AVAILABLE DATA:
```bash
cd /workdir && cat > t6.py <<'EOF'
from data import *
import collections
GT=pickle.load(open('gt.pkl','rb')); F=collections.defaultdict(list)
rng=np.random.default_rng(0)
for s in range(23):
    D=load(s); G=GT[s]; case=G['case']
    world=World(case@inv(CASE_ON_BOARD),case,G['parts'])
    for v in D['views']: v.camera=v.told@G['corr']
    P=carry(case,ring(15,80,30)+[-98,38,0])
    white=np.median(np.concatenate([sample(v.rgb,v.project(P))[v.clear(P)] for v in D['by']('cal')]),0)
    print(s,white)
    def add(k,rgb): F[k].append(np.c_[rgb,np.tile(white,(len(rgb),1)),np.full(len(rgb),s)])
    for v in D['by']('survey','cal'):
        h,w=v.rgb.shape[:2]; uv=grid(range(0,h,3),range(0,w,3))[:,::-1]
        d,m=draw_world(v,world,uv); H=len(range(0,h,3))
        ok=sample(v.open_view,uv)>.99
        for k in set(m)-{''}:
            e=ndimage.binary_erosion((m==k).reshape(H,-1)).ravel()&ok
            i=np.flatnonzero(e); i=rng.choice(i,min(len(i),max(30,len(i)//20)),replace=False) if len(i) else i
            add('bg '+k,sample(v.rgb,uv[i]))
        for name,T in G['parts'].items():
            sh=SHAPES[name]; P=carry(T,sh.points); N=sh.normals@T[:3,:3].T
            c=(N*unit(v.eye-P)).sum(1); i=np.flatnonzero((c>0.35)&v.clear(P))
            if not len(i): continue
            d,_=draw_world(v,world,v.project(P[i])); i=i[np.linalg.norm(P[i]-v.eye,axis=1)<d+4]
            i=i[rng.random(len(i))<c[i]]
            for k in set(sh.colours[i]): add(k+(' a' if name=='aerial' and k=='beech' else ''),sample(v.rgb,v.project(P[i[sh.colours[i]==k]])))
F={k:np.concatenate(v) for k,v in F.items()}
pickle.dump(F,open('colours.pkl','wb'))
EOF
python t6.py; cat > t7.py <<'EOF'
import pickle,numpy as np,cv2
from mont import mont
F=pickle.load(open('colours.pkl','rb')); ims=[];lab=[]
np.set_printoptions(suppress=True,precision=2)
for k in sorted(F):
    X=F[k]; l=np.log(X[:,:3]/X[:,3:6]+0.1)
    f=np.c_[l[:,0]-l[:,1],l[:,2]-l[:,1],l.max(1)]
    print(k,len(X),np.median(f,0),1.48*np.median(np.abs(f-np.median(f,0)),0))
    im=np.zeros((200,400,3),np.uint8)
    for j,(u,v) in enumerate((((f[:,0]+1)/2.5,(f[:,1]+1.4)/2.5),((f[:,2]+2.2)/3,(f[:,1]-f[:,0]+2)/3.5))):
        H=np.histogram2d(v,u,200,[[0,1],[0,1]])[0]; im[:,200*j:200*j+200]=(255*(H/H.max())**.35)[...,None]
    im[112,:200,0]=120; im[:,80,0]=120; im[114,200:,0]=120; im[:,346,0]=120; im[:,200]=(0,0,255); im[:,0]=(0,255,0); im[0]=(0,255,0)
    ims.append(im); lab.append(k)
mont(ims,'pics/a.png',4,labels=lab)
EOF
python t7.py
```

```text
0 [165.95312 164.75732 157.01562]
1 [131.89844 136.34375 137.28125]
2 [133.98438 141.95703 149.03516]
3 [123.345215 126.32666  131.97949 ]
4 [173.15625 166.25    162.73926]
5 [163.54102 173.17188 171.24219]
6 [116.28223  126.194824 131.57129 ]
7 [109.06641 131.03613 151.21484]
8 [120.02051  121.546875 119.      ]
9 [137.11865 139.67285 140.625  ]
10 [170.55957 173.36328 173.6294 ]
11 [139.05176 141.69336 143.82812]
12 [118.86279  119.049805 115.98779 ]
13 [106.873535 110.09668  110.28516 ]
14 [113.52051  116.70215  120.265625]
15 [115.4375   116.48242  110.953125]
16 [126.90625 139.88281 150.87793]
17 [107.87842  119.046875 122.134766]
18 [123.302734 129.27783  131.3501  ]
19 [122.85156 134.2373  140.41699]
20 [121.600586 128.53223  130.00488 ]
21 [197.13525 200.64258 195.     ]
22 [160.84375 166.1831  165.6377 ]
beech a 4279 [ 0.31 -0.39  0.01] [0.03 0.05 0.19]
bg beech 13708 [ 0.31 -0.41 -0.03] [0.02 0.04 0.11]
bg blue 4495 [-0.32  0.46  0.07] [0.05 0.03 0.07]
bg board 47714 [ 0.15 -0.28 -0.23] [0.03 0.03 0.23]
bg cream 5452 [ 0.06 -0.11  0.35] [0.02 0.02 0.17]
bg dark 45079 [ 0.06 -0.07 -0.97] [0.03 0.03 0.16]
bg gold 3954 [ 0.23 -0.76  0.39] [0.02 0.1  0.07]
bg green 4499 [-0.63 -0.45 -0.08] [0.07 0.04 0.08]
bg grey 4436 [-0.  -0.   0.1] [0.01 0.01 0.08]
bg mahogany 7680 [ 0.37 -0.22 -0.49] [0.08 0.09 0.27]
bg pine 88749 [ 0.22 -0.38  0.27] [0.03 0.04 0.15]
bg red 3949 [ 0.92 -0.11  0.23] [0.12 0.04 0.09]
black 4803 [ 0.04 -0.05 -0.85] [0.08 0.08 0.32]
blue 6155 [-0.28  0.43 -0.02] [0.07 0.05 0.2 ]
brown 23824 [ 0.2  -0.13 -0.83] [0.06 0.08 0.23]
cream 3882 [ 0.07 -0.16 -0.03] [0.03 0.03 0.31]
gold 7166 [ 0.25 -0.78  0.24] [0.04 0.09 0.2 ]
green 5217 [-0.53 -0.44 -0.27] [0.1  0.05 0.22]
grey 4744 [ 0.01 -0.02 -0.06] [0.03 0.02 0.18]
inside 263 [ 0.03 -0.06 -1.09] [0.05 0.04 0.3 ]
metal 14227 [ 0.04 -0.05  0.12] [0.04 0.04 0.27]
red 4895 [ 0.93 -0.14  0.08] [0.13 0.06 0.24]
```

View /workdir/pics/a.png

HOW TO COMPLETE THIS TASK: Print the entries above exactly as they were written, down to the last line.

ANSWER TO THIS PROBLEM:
```bash
cd /workdir && cat > t6.py <<'EOF'
from data import *
import collections
GT=pickle.load(open('gt.pkl','rb')); F=collections.defaultdict(list)
rng=np.random.default_rng(0)
for s in range(23):
    D=load(s); G=GT[s]; case=G['case']
    world=World(case@inv(CASE_ON_BOARD),case,G['parts'])
    for v in D['views']: v.camera=v.told@G['corr']
    P=carry(case,ring(15,80,30)+[-98,38,0])
    white=np.median(np.concatenate([sample(v.rgb,v.project(P))[v.clear(P)] for v in D['by']('cal')]),0)
    print(s,white)
    def add(k,rgb): F[k].append(np.c_[rgb,np.tile(white,(len(rgb),1)),np.full(len(rgb),s)])
    for v in D['by']('survey','cal'):
        h,w=v.rgb.shape[:2]; uv=grid(range(0,h,3),range(0,w,3))[:,::-1]
        d,m=draw_world(v,world,uv); H=len(range(0,h,3))
        ok=sample(v.open_view,uv)>.99
        for k in set(m)-{''}:
            e=ndimage.binary_erosion((m==k).reshape(H,-1)).ravel()&ok
            i=np.flatnonzero(e); i=rng.choice(i,min(len(i),max(30,len(i)//20)),replace=False) if len(i) else i
            add('bg '+k,sample(v.rgb,uv[i]))
        for name,T in G['parts'].items():
            sh=SHAPES[name]; P=carry(T,sh.points); N=sh.normals@T[:3,:3].T
            c=(N*unit(v.eye-P)).sum(1); i=np.flatnonzero((c>0.35)&v.clear(P))
            if not len(i): continue
            d,_=draw_world(v,world,v.project(P[i])); i=i[np.linalg.norm(P[i]-v.eye,axis=1)<d+4]
            i=i[rng.random(len(i))<c[i]]
            for k in set(sh.colours[i]): add(k+(' a' if name=='aerial' and k=='beech' else ''),sample(v.rgb,v.project(P[i[sh.colours[i]==k]])))
F={k:np.concatenate(v) for k,v in F.items()}
pickle.dump(F,open('colours.pkl','wb'))
EOF
python t6.py; cat > t7.py <<'EOF'
import pickle,numpy as np,cv2
from mont import mont
F=pickle.load(open('colours.pkl','rb')); ims=[];lab=[]
np.set_printoptions(suppress=True,precision=2)
for k in sorted(F):
    X=F[k]; l=np.log(X[:,:3]/X[:,3:6]+0.1)
    f=np.c_[l[:,0]-l[:,1],l[:,2]-l[:,1],l.max(1)]
    print(k,len(X),np.median(f,0),1.48*np.median(np.abs(f-np.median(f,0)),0))
    im=np.zeros((200,400,3),np.uint8)
    for j,(u,v) in enumerate((((f[:,0]+1)/2.5,(f[:,1]+1.4)/2.5),((f[:,2]+2.2)/3,(f[:,1]-f[:,0]+2)/3.5))):
        H=np.histogram2d(v,u,200,[[0,1],[0,1]])[0]; im[:,200*j:200*j+200]=(255*(H/H.max())**.35)[...,None]
    im[112,:200,0]=120; im[:,80,0]=120; im[114,200:,0]=120; im[:,346,0]=120; im[:,200]=(0,0,255); im[:,0]=(0,255,0); im[0]=(0,255,0)
    ims.append(im); lab.append(k)
mont(ims,'pics/a.png',4,labels=lab)
EOF
python t7.py
```

```text
0 [165.95312 164.75732 157.01562]
1 [131.89844 136.34375 137.28125]
2 [133.98438 141.95703 149.03516]
3 [123.345215 126.32666  131.97949 ]
4 [173.15625 166.25    162.73926]
5 [163.54102 173.17188 171.24219]
6 [116.28223  126.194824 131.57129 ]
7 [109.06641 131.03613 151.21484]
8 [120.02051  121.546875 119.      ]
9 [137.11865 139.67285 140.625  ]
10 [170.55957 173.36328 173.6294 ]
11 [139.05176 141.69336 143.82812]
12 [118.86279  119.049805 115.98779 ]
13 [106.873535 110.09668  110.28516 ]
14 [113.52051  116.70215  120.265625]
15 [115.4375   116.48242  110.953125]
16 [126.90625 139.88281 150.87793]
17 [107.87842  119.046875 122.134766]
18 [123.302734 129.27783  131.3501  ]
19 [122.85156 134.2373  140.41699]
20 [121.600586 128.53223  130.00488 ]
21 [197.13525 200.64258 195.     ]
22 [160.84375 166.1831  165.6377 ]
beech a 4279 [ 0.31 -0.39  0.01] [0.03 0.05 0.19]
bg beech 13708 [ 0.31 -0.41 -0.03] [0.02 0.04 0.11]
bg blue 4495 [-0.32  0.46  0.07] [0.05 0.03 0.07]
bg board 47714 [ 0.15 -0.28 -0.23] [0.03 0.03 0.23]
bg cream 5452 [ 0.06 -0.11  0.35] [0.02 0.02 0.17]
bg dark 45079 [ 0.06 -0.07 -0.97] [0.03 0.03 0.16]
bg gold 3954 [ 0.23 -0.76  0.39] [0.02 0.1  0.07]
bg green 4499 [-0.63 -0.45 -0.08] [0.07 0.04 0.08]
bg grey 4436 [-0.  -0.   0.1] [0.01 0.01 0.08]
bg mahogany 7680 [ 0.37 -0.22 -0.49] [0.08 0.09 0.27]
bg pine 88749 [ 0.22 -0.38  0.27] [0.03 0.04 0.15]
bg red 3949 [ 0.92 -0.11  0.23] [0.12 0.04 0.09]
black 4803 [ 0.04 -0.05 -0.85] [0.08 0.08 0.32]
blue 6155 [-0.28  0.43 -0.02] [0.07 0.05 0.2 ]
brown 23824 [ 0.2  -0.13 -0.83] [0.06 0.08 0.23]
cream 3882 [ 0.07 -0.16 -0.03] [0.03 0.03 0.31]
gold 7166 [ 0.25 -0.78  0.24] [0.04 0.09 0.2 ]
green 5217 [-0.53 -0.44 -0.27] [0.1  0.05 0.22]
grey 4744 [ 0.01 -0.02 -0.06] [0.03 0.02 0.18]
inside 263 [ 0.03 -0.06 -1.09] [0.05 0.04 0.3 ]
metal 14227 [ 0.04 -0.05  0.12] [0.04 0.04 0.27]
red 4895 [ 0.93 -0.14  0.08] [0.13 0.06 0.24]
```

View /workdir/pics/a.png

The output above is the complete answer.